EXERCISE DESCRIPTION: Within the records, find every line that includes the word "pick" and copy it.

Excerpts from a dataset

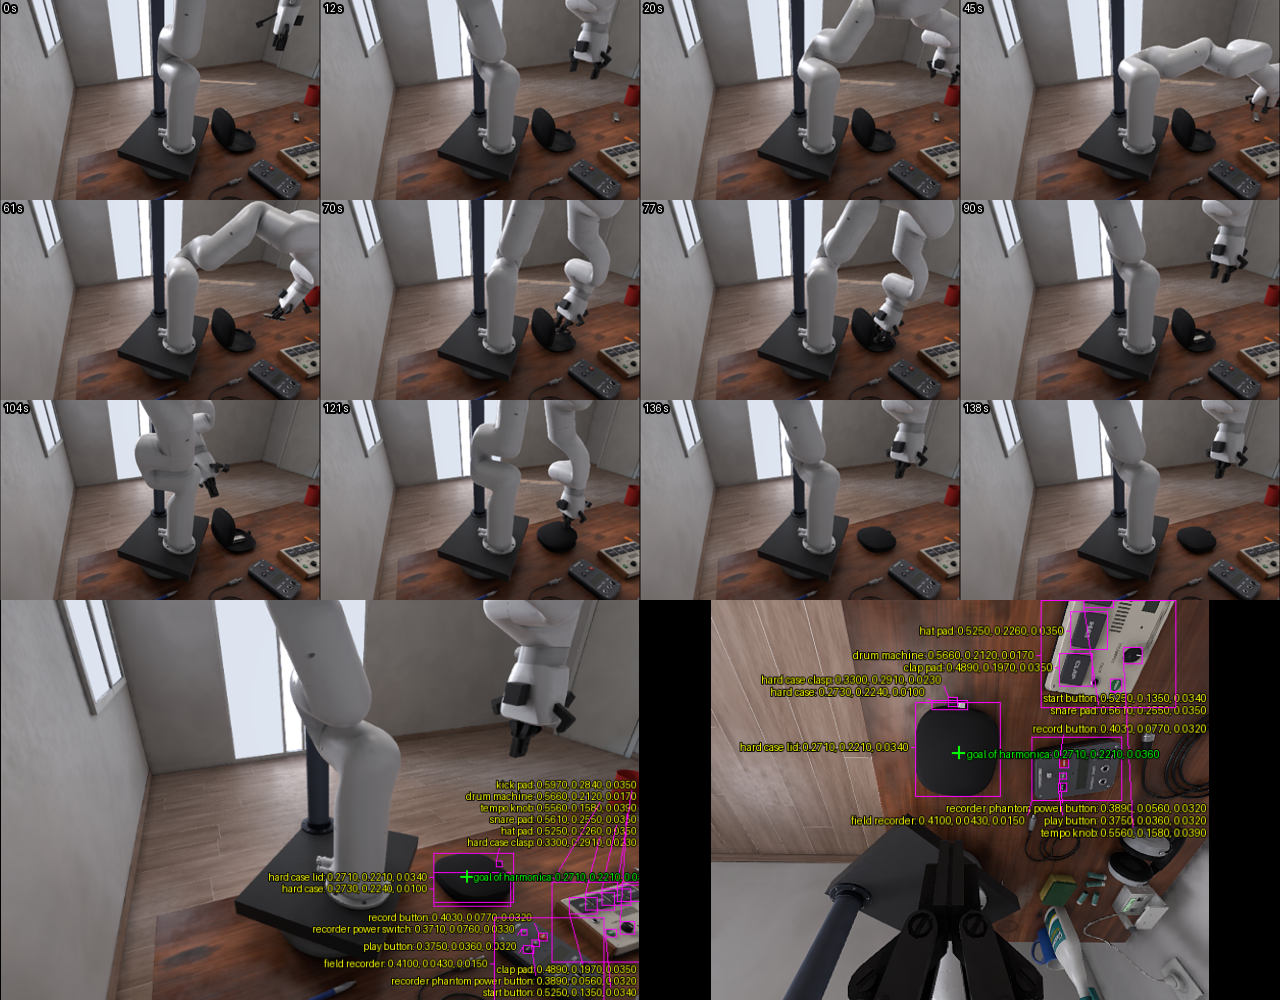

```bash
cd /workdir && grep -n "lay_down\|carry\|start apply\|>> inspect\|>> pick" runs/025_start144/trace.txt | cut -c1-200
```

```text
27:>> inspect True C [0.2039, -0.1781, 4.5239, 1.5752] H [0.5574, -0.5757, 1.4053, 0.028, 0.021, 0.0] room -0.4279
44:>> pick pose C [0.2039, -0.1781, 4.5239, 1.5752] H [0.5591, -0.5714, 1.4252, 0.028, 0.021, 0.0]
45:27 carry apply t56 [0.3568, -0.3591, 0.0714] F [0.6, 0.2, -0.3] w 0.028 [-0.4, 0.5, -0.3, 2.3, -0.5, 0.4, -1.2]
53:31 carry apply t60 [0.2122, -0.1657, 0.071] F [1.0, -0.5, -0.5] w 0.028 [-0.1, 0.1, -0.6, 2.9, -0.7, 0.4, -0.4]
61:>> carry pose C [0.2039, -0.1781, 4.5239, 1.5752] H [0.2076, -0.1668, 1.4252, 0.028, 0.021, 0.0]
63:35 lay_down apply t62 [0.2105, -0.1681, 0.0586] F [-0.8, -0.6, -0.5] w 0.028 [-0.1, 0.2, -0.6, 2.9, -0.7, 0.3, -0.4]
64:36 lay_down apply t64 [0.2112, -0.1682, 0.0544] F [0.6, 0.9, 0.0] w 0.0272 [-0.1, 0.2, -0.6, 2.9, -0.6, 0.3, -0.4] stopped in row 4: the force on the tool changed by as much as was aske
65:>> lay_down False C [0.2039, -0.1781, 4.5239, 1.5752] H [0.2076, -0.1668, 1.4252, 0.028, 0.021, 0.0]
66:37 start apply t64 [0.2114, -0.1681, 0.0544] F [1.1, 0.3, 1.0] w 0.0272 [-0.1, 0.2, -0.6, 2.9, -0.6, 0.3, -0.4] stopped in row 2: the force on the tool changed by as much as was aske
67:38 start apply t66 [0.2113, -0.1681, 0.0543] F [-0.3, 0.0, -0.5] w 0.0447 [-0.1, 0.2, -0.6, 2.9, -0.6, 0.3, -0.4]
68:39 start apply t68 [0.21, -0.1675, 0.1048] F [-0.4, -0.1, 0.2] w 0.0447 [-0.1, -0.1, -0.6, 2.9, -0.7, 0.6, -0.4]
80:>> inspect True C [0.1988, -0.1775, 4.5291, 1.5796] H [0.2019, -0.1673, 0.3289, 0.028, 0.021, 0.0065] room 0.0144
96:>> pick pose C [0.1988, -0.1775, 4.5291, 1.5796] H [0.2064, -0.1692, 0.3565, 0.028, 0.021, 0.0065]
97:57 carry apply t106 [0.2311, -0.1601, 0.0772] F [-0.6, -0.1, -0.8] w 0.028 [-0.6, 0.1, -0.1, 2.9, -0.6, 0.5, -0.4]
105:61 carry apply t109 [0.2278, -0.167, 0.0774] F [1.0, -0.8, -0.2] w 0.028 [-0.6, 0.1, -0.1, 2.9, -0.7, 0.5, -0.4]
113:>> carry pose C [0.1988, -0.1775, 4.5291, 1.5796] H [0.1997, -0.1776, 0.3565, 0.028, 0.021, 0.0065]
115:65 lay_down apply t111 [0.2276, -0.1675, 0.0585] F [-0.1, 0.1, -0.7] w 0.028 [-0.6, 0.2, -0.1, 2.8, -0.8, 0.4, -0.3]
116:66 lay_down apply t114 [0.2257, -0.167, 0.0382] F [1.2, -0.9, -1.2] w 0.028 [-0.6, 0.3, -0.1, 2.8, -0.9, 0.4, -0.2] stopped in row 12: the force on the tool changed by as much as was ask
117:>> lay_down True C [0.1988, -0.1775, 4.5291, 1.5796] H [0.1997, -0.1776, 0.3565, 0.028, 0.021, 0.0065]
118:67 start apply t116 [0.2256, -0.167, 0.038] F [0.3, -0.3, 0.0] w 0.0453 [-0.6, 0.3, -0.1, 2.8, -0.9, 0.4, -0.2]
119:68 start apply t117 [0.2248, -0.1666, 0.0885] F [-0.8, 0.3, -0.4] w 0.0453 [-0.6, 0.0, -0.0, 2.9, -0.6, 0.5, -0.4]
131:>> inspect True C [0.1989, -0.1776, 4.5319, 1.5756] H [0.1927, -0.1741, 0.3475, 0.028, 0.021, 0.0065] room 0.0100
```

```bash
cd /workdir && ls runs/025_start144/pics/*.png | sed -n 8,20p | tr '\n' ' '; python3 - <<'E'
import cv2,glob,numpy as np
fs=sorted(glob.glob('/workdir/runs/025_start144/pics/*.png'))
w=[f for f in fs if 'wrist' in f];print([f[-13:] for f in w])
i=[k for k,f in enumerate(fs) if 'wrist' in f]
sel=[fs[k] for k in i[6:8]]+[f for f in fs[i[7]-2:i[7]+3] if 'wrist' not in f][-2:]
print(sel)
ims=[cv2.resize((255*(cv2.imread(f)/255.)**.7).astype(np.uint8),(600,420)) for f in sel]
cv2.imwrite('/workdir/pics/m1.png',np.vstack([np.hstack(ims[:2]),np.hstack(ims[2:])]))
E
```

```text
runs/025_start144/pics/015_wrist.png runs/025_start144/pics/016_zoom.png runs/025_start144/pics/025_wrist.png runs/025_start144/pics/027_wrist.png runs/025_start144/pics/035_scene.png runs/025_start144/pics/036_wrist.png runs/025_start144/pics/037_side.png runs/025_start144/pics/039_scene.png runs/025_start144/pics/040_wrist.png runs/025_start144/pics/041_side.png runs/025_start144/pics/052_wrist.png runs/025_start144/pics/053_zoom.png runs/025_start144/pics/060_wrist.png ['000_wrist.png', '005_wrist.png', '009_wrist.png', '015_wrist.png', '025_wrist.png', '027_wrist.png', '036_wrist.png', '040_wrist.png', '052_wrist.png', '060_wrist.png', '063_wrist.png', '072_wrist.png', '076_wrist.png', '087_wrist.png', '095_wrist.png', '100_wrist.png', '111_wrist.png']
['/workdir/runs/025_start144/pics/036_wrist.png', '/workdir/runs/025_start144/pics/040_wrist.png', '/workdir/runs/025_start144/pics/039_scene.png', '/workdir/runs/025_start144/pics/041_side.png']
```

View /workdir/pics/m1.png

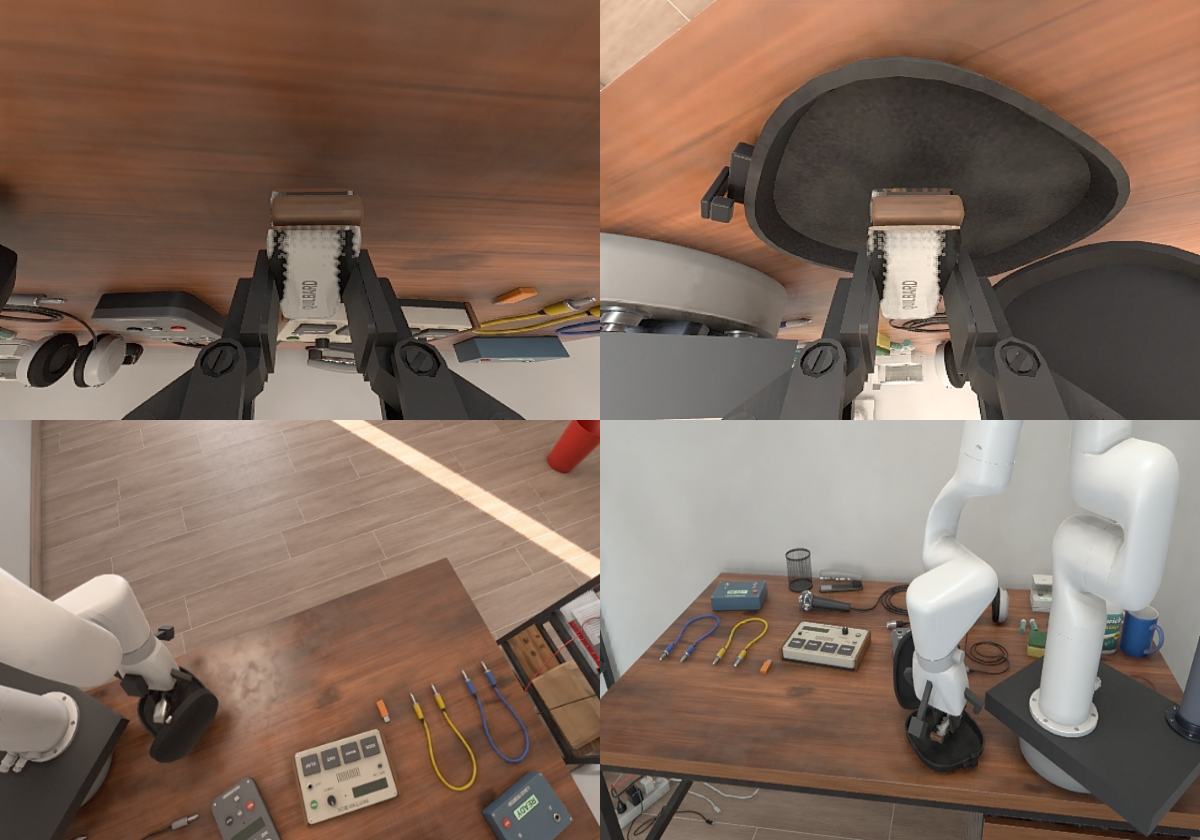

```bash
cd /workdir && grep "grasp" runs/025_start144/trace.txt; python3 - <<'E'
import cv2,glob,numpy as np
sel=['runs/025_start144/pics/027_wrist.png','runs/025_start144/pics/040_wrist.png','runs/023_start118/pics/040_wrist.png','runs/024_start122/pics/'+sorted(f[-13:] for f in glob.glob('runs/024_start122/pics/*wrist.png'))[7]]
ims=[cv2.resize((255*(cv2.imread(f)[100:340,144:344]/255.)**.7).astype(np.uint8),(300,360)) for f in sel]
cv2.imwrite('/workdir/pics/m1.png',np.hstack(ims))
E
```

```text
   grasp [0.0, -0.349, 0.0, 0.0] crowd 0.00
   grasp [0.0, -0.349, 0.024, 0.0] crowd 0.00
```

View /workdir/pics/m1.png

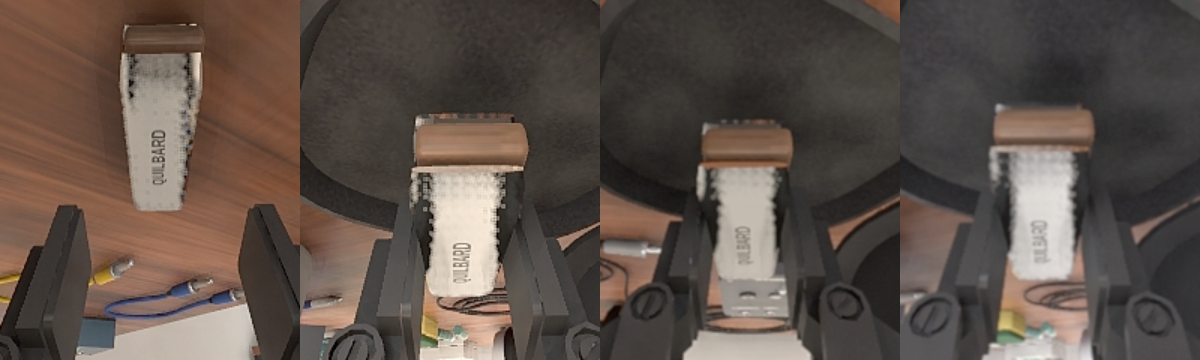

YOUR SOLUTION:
cd /workdir && grep -n "lay_down\|carry\|start apply\|>> inspect\|>> pick" runs/025_start144/trace.txt | cut -c1-200
44:>> pick pose C [0.2039, -0.1781, 4.5239, 1.5752] H [0.5591, -0.5714, 1.4252, 0.028, 0.021, 0.0]
96:>> pick pose C [0.1988, -0.1775, 4.5291, 1.5796] H [0.2064, -0.1692, 0.3565, 0.028, 0.021, 0.0065]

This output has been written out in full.